We then drove down through Camps Bay and Clifton Beach which were two very different areas from those we had been in this whole time. I think a good comparison would be to Malibu, California. The view is absolutely breathtaking and the beaches are great. There are tons of tide pools and rocks to climb on as well as flat sandy beaches to lie on. It was also a very rich neighborhood and is made up of exclusively white South Africans. During Apartheid, these beaches were closed to anyone who was not white and the economic disparity has kept these areas as predominantly white.

From there we traveled to the waterfront in the city and walked around a few shops. It was pretty modern looking and was very near the World Cup Stadium. I think it’s a shame that many of the people coming to Cape Town for the World Cup will not really get to see South Africa as it really is. They will be looking at the waterfront and places like Camps Bay which is basically a resort town. I hope that people really get a chance to see more of what Africa is actually like.

On our return bus ride, Colleen shared a few of her thoughts about the World Cup and it really made me think about whether it is actually good for South Africa. She said that when the tournament was being sold to them, it was supposed to be a chance for economic growth and stimulation by the multitudes of tourists coming into the country. Even the poorer economies such as craft markets were to benefit from the event. Unfortunately, this was not to be. FIFA has forced everyone involved in the World Cup to register with them. That includes hotels, stores, taxis, and even airlines. Through this FIFA banned all items that portray a soccer ball and 2010 on them from non-registered markets. I learned that even some non-profits which were making these items were told they could not sell them within 50 km of the stadium. Hotels were forced to give 30% of their profits from the World Cup to FIFA and as a result these hotels raised their prices. The increased prices decreased the ability of tourists to travel and as a result FIFA cut 65,000 registered beds. Many of these had already been upgrading their facilities in hopes of new tourists and are now stuck without the benefits of FIFA customers. In addition, FIFA blacked out many seats on airlines to South Africa causing an increase in airfare costs. This further limited who bought tickets and though these seats have recently been released, it is too late for many people to plan a trip to South Africa or get tickets to the games. On top of all these other problems, South Africans were required to purchase tickets online with a credit card. Most natives do not have a credit card and very few have regular internet access. As a result, most didn’t get tickets. Banks were granted the ability to hand out tickets in March of this year, but by then, most tickets had been sold.

All of this information about how the World Cup is being carried out makes me question whether this is actually good for South Africans. One thing is for sure – it is nothing like it was promised to be. I hope that tourism actually does stimulate the economy and help pull this country out of the development stage. I am continually amazed by the huge discrepancy between living at Stanford and living in Cape Town. It is like a night and day difference in basic living situation. When we visit the townships on Thursday I know I will see this discrepancy even more acutely. I hope that maybe some of those coming to the World Cup this June will also see this and be spurred to action. I haven’t even seen the worst of it and I already know this place needs much more help than one person can give.

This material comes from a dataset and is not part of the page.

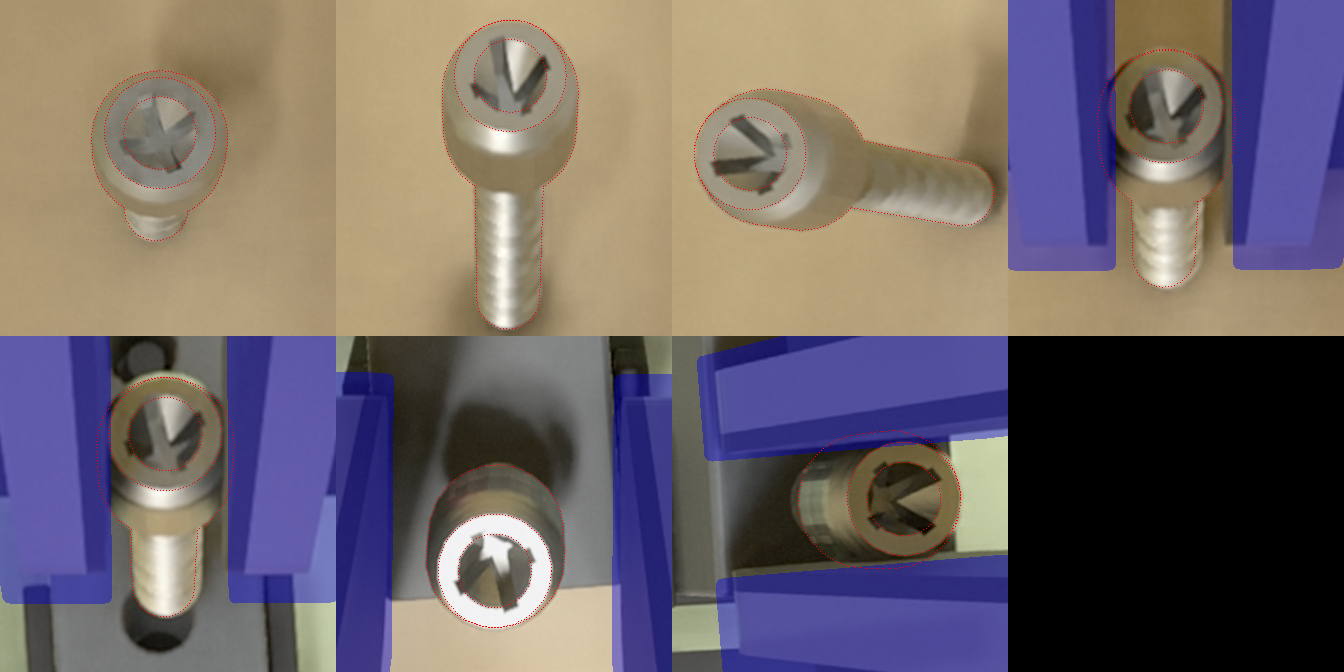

I’ve tried to attach a couple pictures of my trip on Picasa. Hopefully this will make it less of a downer of a post. http://picasaweb.google.com/twolfe1/CapeTown#


Tim

1 comment:

  1. I know that when my roommate spent a summer in Johannesburg before apartheid fell, she was extremely struck by the division in the country. It has eased some, but the divides run deep. Hopefully healing and development will continue.

    It was neat to see some more pictures, too.